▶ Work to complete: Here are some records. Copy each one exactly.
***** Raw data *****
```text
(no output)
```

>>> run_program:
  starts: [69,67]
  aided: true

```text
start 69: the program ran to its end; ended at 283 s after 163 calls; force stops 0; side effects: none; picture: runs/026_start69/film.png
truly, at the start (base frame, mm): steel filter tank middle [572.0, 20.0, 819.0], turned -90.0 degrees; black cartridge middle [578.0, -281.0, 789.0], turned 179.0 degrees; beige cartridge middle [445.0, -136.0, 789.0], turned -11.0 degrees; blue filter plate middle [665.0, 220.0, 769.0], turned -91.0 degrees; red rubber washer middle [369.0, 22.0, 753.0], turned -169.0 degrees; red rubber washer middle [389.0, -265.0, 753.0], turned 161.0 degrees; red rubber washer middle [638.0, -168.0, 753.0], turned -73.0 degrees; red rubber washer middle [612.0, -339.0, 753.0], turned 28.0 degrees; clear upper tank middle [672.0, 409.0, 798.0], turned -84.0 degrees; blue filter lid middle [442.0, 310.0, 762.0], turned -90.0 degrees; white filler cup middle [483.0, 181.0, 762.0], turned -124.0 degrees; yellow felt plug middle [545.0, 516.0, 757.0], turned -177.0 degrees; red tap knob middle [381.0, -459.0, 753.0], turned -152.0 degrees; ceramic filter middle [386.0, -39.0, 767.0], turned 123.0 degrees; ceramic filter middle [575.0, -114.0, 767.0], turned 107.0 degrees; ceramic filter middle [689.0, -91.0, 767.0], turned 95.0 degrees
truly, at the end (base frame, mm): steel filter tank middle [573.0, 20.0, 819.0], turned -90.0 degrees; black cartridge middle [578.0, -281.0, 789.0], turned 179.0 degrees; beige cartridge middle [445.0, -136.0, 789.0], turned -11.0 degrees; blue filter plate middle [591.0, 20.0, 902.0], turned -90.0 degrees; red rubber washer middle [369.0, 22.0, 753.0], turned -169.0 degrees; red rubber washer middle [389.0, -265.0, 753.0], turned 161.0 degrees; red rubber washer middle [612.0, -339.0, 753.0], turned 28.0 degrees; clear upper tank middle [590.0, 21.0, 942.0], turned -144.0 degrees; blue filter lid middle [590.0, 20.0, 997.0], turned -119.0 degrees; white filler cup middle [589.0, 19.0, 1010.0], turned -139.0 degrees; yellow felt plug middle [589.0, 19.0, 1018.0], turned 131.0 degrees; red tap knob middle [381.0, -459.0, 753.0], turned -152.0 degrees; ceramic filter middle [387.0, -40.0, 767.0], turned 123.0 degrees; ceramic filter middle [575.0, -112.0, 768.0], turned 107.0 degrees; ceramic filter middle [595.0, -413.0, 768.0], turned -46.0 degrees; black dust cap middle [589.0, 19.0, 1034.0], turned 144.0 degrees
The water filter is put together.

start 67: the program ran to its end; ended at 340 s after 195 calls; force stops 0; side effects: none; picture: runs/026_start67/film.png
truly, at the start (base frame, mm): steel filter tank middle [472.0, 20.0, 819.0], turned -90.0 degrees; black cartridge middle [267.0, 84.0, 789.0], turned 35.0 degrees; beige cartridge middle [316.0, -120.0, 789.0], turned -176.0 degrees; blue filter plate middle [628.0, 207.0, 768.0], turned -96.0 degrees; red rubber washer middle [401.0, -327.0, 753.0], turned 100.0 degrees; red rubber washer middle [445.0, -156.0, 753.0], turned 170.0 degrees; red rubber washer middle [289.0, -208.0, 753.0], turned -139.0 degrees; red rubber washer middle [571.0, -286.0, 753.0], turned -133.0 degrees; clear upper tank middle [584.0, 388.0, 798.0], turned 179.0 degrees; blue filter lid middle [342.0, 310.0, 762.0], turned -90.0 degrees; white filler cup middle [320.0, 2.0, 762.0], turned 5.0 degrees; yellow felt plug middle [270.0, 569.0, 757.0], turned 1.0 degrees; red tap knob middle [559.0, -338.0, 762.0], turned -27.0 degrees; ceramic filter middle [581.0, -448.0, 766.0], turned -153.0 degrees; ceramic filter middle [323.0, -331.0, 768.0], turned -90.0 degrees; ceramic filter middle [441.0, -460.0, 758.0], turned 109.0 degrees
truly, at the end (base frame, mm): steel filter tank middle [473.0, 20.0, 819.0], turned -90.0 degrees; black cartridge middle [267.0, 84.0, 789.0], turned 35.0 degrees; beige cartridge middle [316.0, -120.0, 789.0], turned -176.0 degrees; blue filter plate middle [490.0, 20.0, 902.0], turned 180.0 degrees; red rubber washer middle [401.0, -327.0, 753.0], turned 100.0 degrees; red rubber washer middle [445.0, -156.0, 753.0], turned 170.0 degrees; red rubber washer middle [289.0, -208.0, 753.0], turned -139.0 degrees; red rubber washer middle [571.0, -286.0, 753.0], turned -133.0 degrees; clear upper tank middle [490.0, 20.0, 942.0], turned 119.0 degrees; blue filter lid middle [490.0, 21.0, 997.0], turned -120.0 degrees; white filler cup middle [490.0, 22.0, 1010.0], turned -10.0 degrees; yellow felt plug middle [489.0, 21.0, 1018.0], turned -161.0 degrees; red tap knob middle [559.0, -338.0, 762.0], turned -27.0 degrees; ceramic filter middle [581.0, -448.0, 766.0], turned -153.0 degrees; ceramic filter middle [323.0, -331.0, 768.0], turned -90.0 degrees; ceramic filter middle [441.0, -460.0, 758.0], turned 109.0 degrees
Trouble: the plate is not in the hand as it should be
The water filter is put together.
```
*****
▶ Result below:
```text
(no output)
```

>>> run_program:
  starts: [69,67]
  aided: true

```text
start 69: the program ran to its end; ended at 283 s after 163 calls; force stops 0; side effects: none; picture: runs/026_start69/film.png
truly, at the start (base frame, mm): steel filter tank middle [572.0, 20.0, 819.0], turned -90.0 degrees; black cartridge middle [578.0, -281.0, 789.0], turned 179.0 degrees; beige cartridge middle [445.0, -136.0, 789.0], turned -11.0 degrees; blue filter plate middle [665.0, 220.0, 769.0], turned -91.0 degrees; red rubber washer middle [369.0, 22.0, 753.0], turned -169.0 degrees; red rubber washer middle [389.0, -265.0, 753.0], turned 161.0 degrees; red rubber washer middle [638.0, -168.0, 753.0], turned -73.0 degrees; red rubber washer middle [612.0, -339.0, 753.0], turned 28.0 degrees; clear upper tank middle [672.0, 409.0, 798.0], turned -84.0 degrees; blue filter lid middle [442.0, 310.0, 762.0], turned -90.0 degrees; white filler cup middle [483.0, 181.0, 762.0], turned -124.0 degrees; yellow felt plug middle [545.0, 516.0, 757.0], turned -177.0 degrees; red tap knob middle [381.0, -459.0, 753.0], turned -152.0 degrees; ceramic filter middle [386.0, -39.0, 767.0], turned 123.0 degrees; ceramic filter middle [575.0, -114.0, 767.0], turned 107.0 degrees; ceramic filter middle [689.0, -91.0, 767.0], turned 95.0 degrees
truly, at the end (base frame, mm): steel filter tank middle [573.0, 20.0, 819.0], turned -90.0 degrees; black cartridge middle [578.0, -281.0, 789.0], turned 179.0 degrees; beige cartridge middle [445.0, -136.0, 789.0], turned -11.0 degrees; blue filter plate middle [591.0, 20.0, 902.0], turned -90.0 degrees; red rubber washer middle [369.0, 22.0, 753.0], turned -169.0 degrees; red rubber washer middle [389.0, -265.0, 753.0], turned 161.0 degrees; red rubber washer middle [612.0, -339.0, 753.0], turned 28.0 degrees; clear upper tank middle [590.0, 21.0, 942.0], turned -144.0 degrees; blue filter lid middle [590.0, 20.0, 997.0], turned -119.0 degrees; white filler cup middle [589.0, 19.0, 1010.0], turned -139.0 degrees; yellow felt plug middle [589.0, 19.0, 1018.0], turned 131.0 degrees; red tap knob middle [381.0, -459.0, 753.0], turned -152.0 degrees; ceramic filter middle [387.0, -40.0, 767.0], turned 123.0 degrees; ceramic filter middle [575.0, -112.0, 768.0], turned 107.0 degrees; ceramic filter middle [595.0, -413.0, 768.0], turned -46.0 degrees; black dust cap middle [589.0, 19.0, 1034.0], turned 144.0 degrees
The water filter is put together.

start 67: the program ran to its end; ended at 340 s after 195 calls; force stops 0; side effects: none; picture: runs/026_start67/film.png
truly, at the start (base frame, mm): steel filter tank middle [472.0, 20.0, 819.0], turned -90.0 degrees; black cartridge middle [267.0, 84.0, 789.0], turned 35.0 degrees; beige cartridge middle [316.0, -120.0, 789.0], turned -176.0 degrees; blue filter plate middle [628.0, 207.0, 768.0], turned -96.0 degrees; red rubber washer middle [401.0, -327.0, 753.0], turned 100.0 degrees; red rubber washer middle [445.0, -156.0, 753.0], turned 170.0 degrees; red rubber washer middle [289.0, -208.0, 753.0], turned -139.0 degrees; red rubber washer middle [571.0, -286.0, 753.0], turned -133.0 degrees; clear upper tank middle [584.0, 388.0, 798.0], turned 179.0 degrees; blue filter lid middle [342.0, 310.0, 762.0], turned -90.0 degrees; white filler cup middle [320.0, 2.0, 762.0], turned 5.0 degrees; yellow felt plug middle [270.0, 569.0, 757.0], turned 1.0 degrees; red tap knob middle [559.0, -338.0, 762.0], turned -27.0 degrees; ceramic filter middle [581.0, -448.0, 766.0], turned -153.0 degrees; ceramic filter middle [323.0, -331.0, 768.0], turned -90.0 degrees; ceramic filter middle [441.0, -460.0, 758.0], turned 109.0 degrees
truly, at the end (base frame, mm): steel filter tank middle [473.0, 20.0, 819.0], turned -90.0 degrees; black cartridge middle [267.0, 84.0, 789.0], turned 35.0 degrees; beige cartridge middle [316.0, -120.0, 789.0], turned -176.0 degrees; blue filter plate middle [490.0, 20.0, 902.0], turned 180.0 degrees; red rubber washer middle [401.0, -327.0, 753.0], turned 100.0 degrees; red rubber washer middle [445.0, -156.0, 753.0], turned 170.0 degrees; red rubber washer middle [289.0, -208.0, 753.0], turned -139.0 degrees; red rubber washer middle [571.0, -286.0, 753.0], turned -133.0 degrees; clear upper tank middle [490.0, 20.0, 942.0], turned 119.0 degrees; blue filter lid middle [490.0, 21.0, 997.0], turned -120.0 degrees; white filler cup middle [490.0, 22.0, 1010.0], turned -10.0 degrees; yellow felt plug middle [489.0, 21.0, 1018.0], turned -161.0 degrees; red tap knob middle [559.0, -338.0, 762.0], turned -27.0 degrees; ceramic filter middle [581.0, -448.0, 766.0], turned -153.0 degrees; ceramic filter middle [323.0, -331.0, 768.0], turned -90.0 degrees; ceramic filter middle [441.0, -460.0, 758.0], turned 109.0 degrees
Trouble: the plate is not in the hand as it should be
The water filter is put together.
```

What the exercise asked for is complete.